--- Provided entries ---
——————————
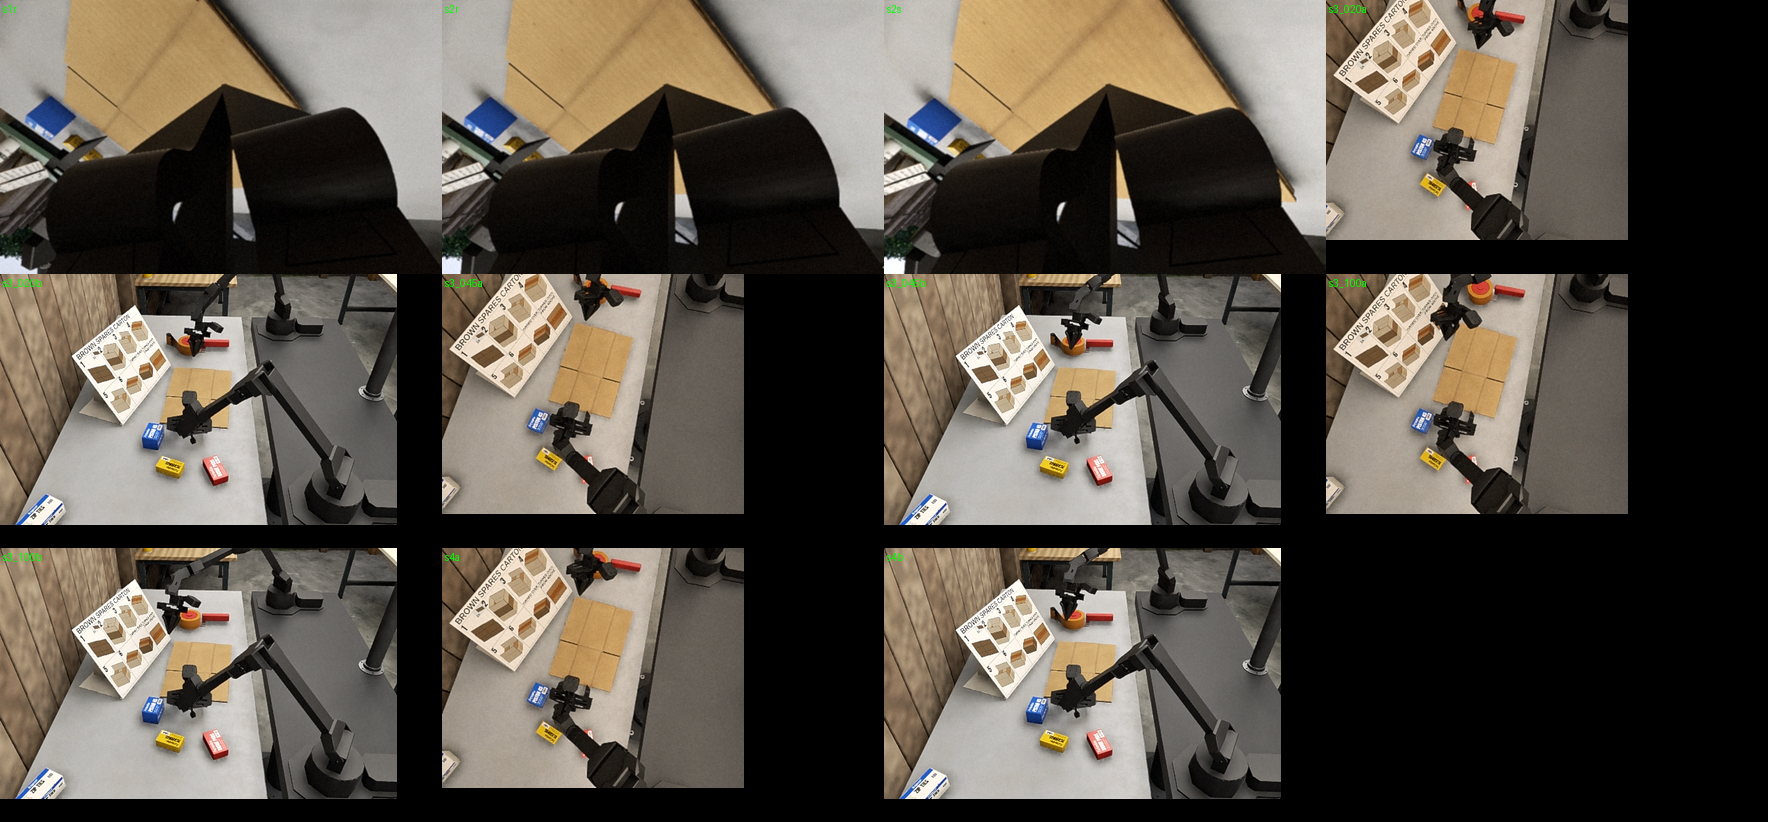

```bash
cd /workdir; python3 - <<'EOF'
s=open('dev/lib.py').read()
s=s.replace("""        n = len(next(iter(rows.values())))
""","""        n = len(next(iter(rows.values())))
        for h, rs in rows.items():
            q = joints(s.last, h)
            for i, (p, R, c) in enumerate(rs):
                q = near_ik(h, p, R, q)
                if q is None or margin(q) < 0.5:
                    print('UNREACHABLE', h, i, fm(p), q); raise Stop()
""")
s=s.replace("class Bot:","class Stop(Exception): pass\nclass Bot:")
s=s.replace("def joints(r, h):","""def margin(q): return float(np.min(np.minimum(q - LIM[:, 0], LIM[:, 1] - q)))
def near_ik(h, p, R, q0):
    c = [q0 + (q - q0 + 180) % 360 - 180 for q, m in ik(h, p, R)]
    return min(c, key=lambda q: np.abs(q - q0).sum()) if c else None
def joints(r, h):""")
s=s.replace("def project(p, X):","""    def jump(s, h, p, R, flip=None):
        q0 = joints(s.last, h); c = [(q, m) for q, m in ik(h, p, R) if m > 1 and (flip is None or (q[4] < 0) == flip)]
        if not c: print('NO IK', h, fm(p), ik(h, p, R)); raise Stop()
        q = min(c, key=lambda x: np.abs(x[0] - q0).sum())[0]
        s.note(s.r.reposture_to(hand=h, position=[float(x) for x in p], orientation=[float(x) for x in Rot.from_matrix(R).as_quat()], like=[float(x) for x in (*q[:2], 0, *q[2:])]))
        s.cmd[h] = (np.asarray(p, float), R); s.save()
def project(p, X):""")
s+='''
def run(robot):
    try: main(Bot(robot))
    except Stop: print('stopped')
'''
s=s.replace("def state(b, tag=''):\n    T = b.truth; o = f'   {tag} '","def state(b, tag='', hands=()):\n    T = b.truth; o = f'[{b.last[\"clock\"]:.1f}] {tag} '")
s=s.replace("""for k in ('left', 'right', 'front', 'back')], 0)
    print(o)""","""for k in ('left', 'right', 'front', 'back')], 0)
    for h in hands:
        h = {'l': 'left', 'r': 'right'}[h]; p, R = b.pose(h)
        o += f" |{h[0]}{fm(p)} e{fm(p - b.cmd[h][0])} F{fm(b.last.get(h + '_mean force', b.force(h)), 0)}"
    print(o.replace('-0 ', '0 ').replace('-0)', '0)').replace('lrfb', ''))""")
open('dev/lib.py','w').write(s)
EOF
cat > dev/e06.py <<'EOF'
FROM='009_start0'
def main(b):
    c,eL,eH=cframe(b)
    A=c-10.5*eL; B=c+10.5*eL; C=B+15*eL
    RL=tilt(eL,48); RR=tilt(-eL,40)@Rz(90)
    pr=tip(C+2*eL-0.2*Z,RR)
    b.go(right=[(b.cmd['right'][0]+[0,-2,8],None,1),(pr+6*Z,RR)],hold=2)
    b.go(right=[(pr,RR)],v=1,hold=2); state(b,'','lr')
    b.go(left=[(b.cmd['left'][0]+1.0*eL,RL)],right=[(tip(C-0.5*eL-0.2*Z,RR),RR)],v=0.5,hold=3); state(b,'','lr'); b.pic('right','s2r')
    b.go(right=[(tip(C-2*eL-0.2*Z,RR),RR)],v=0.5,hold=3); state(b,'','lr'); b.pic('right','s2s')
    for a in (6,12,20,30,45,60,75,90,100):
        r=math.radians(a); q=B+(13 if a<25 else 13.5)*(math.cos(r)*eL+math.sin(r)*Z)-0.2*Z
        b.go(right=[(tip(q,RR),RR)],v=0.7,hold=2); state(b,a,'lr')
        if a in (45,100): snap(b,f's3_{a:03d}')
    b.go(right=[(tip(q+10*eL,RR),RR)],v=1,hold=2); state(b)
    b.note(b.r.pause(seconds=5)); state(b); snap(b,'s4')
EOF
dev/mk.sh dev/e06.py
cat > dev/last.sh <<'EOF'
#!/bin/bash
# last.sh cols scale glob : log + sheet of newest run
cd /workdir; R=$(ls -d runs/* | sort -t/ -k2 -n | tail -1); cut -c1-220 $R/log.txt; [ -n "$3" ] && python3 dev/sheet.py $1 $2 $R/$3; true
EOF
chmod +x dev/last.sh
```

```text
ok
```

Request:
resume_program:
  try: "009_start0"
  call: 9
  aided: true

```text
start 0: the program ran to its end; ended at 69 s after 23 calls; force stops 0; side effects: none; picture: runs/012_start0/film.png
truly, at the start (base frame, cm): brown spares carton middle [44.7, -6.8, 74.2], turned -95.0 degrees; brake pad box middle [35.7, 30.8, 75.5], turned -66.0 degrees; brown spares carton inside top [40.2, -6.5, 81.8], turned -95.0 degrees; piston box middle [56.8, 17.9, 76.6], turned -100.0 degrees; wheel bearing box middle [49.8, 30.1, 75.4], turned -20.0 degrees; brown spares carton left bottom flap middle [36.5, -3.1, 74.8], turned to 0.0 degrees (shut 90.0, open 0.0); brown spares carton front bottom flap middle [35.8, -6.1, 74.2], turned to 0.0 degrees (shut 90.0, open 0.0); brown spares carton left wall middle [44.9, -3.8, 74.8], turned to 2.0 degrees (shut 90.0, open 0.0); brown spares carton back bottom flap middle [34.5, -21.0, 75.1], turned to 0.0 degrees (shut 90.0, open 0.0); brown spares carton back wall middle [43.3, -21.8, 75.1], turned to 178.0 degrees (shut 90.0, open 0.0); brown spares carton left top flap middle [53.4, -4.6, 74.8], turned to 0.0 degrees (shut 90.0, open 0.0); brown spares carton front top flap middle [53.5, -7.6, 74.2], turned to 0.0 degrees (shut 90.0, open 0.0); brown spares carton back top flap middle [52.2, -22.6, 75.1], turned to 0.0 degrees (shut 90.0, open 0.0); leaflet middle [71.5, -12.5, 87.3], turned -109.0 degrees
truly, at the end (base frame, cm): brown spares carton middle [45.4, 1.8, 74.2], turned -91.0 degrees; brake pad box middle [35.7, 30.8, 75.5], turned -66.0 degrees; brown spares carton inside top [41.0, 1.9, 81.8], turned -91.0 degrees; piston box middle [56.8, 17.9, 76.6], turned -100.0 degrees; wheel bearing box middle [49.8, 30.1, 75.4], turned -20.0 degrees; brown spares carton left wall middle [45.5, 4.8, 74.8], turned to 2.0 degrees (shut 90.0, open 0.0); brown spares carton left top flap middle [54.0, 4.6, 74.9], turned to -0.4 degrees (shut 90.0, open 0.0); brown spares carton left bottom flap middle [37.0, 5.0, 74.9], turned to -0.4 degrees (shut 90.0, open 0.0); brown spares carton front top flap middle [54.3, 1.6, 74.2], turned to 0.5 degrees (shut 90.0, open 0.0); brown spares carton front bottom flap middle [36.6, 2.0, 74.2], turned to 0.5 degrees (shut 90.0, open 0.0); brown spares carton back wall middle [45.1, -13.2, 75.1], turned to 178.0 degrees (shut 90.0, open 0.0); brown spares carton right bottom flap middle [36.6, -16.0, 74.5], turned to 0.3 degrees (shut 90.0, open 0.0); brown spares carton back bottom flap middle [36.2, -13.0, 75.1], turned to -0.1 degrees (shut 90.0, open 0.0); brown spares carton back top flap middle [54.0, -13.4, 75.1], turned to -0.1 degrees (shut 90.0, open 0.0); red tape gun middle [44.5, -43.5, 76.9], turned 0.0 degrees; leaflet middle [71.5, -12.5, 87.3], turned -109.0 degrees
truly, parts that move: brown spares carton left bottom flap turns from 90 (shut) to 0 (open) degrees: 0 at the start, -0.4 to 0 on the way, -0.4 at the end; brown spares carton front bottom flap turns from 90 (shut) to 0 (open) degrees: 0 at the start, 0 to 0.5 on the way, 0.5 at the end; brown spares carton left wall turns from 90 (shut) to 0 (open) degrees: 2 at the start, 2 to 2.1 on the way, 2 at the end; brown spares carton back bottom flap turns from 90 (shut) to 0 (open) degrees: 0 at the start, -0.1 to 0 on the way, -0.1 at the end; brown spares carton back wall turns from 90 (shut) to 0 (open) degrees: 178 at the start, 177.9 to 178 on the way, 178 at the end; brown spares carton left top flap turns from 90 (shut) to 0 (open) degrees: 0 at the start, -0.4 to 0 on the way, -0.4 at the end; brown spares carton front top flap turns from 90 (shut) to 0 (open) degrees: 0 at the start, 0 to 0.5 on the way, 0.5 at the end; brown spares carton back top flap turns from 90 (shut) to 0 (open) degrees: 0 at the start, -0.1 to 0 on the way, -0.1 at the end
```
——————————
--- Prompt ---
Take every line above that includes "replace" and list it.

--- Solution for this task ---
s=s.replace("""        n = len(next(iter(rows.values())))
s=s.replace("class Bot:","class Stop(Exception): pass\nclass Bot:")
s=s.replace("def joints(r, h):","""def margin(q): return float(np.min(np.minimum(q - LIM[:, 0], LIM[:, 1] - q)))
s=s.replace("def project(p, X):","""    def jump(s, h, p, R, flip=None):
s=s.replace("def state(b, tag=''):\n    T = b.truth; o = f'   {tag} '","def state(b, tag='', hands=()):\n    T = b.truth; o = f'[{b.last[\"clock\"]:.1f}] {tag} '")
s=s.replace("""for k in ('left', 'right', 'front', 'back')], 0)
    print(o.replace('-0 ', '0 ').replace('-0)', '0)').replace('lrfb', ''))""")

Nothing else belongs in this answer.